Foto: Marsical | EFE

Francisco Granados ha aportado al juez del Caso Púnica nuevos documentos. Ahora suelta unas facturas de la Consejería de Justicia de entre 2003 y 2008, cuando era consejero Alfredo Prada, y dice que las facturas podrían ser falsas y haber servido para pagar los gastos electorales del PP. Lo de la corrupción en general es insoportable, y lo de estos corruptos como Granados que vomitan información a plazos es desesperante. Creo que este hombre nos está tomando el pelo a todos, además de considerar que su estrategia de defensa es calamitosa. Otra cosa es el corrupto que decide colaborar con la Justicia y cuenta la verdad, aportando las pruebas de que dispone. Pero en este hombre se percibe a distancia desde hace tiempo un afán de ajustar cuentas políticas que le resta credibilidad. Granados debería entregar de golpe, de una vez, todo el material que tiene para acreditar la mierda en la que vivían, el dinero que entre todos han robado, pero de golpe, de una vez, no a plazos, buscando con cada entrega debilitar a quienes fueron sus amigos y hoy son enemigos a los que quiere abatir a toda costa y sin escrúpulos, como no los tuvo para la mangancia a braga quitada.

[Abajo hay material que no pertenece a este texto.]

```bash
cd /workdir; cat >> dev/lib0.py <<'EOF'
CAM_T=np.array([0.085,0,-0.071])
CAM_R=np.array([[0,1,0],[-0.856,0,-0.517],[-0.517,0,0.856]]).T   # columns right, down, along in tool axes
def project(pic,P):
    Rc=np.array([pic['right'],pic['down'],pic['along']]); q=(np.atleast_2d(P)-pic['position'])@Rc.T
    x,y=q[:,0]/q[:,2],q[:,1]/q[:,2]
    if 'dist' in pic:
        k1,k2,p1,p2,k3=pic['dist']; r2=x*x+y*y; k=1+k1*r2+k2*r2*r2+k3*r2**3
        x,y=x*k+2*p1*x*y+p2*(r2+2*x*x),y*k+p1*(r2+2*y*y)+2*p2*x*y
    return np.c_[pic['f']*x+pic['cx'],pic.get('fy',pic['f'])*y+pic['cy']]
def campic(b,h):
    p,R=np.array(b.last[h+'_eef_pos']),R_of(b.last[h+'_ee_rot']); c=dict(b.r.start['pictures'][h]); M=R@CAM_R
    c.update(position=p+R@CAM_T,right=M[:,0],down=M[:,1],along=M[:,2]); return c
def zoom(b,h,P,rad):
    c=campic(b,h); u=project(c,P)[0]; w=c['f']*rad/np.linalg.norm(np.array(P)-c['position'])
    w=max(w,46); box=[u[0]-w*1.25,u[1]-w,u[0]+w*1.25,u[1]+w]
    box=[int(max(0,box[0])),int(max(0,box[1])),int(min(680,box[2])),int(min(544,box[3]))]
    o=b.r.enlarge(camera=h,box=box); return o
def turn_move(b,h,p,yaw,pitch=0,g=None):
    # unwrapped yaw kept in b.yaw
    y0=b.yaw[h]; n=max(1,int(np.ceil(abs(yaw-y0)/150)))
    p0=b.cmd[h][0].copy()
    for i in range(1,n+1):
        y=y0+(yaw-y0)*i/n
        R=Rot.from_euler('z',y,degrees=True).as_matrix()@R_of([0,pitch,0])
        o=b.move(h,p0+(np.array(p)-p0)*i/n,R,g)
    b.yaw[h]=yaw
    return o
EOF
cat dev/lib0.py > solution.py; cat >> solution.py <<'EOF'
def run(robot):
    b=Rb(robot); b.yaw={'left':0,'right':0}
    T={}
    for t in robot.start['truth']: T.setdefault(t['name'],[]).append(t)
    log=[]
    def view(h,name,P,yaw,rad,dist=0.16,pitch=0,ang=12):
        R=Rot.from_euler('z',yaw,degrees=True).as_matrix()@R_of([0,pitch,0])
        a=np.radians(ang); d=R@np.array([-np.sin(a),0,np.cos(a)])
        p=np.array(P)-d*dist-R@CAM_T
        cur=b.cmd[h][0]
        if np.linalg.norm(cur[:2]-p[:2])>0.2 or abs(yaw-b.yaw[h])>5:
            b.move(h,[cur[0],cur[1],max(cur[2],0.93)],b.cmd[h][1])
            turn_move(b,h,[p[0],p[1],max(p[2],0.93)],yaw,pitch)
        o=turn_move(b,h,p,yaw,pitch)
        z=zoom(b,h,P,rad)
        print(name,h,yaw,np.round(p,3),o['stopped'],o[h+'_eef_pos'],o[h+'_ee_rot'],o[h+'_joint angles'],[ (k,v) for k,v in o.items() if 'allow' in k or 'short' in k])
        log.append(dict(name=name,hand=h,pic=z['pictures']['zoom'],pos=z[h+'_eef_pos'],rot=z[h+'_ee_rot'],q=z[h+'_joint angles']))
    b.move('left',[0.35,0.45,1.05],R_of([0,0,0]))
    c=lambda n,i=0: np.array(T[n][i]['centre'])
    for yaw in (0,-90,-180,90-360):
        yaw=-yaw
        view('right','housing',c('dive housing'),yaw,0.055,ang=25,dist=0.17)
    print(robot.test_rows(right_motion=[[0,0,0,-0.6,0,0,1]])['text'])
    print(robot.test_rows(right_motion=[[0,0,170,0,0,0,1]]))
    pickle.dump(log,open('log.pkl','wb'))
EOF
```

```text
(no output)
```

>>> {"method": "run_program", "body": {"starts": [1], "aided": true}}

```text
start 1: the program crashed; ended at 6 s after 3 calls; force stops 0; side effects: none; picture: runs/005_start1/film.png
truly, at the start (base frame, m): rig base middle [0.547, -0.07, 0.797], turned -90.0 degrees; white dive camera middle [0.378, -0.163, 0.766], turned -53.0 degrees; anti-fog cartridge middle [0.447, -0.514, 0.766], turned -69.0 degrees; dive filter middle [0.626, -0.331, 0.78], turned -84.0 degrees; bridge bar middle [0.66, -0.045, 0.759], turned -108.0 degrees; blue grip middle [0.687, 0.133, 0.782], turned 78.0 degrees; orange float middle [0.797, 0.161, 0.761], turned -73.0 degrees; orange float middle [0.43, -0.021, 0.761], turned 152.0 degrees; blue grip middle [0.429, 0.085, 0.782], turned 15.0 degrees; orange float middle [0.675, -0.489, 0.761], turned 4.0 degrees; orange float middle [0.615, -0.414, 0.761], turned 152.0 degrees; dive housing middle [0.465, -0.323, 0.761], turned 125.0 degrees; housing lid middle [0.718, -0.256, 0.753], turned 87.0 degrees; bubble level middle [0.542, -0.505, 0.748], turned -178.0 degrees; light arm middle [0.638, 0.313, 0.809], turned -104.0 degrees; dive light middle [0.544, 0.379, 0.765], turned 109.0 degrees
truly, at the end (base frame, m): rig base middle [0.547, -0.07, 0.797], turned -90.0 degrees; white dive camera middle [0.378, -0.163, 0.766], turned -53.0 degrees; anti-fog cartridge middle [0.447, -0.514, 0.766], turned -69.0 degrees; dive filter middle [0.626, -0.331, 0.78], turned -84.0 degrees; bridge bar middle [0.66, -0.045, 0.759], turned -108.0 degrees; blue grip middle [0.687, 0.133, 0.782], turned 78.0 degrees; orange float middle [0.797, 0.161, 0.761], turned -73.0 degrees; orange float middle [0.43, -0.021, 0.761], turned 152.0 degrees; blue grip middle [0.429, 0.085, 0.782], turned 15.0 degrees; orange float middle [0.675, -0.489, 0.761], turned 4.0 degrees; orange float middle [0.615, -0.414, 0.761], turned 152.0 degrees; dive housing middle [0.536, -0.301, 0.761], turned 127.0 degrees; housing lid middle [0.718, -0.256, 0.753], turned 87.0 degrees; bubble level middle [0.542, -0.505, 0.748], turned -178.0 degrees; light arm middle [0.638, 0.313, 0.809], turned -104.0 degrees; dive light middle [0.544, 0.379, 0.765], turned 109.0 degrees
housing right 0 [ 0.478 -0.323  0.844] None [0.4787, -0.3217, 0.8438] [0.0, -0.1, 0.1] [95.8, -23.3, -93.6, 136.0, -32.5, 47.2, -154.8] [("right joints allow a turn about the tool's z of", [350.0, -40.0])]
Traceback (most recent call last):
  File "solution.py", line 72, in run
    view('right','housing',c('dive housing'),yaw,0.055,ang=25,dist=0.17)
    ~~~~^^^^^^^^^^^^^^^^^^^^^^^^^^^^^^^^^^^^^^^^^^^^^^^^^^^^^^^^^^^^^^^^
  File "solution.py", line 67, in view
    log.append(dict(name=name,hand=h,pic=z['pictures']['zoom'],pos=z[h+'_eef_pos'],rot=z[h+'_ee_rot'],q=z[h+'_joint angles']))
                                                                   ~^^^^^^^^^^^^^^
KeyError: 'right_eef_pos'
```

Pensar que este hombre fue durante años una de las personas de máxima confianza de Esperanza Aguirre, junto a Ignacio González, es aterrador. ¡En qué manos estuvieron la Comunidad de Madrid y el PP madrileño! Bien está que, aunque tarde, se haga justicia, pero la lentitud de nuestra magistratura aleja la Justicia con mayúsculas. Al eternizarse la fase de instrucción de los sumarios todo se convierte en una ciénaga en la que cada poco un acusado larga una perorata o aporta unos documentos buscando titulares y aperturas de informativos, pero la cosa no avanza, no vemos la luz, y cuando llega el día del juicio las esperanzas de Justicia están agotadas, y las condenas llegan tarde, para los acusados, y para el personal, que percibe todo como una componenda, aunque no lo sea.

Y me parece esencial insistir en que la corrupción nunca acabará si no se per4sigue duramente también a los corruptores, a los empresarios que no saben competir en buena lid y se acercan a los partidos en el Gobierno con la pasta fresca, y negra, para ganar contratos millonarios de obra pública. Nunca desaparecerá la corrupción si sigue habiendo empresarios dispuestos a enfangarse y partidos felices de recibir financiación ilegal a cambio de conceder contratos a quien actúa con ese desahogo vergonzoso. Porque unos y otros saben que al final, la fiesta la pagamos entre todos los ciudadanos.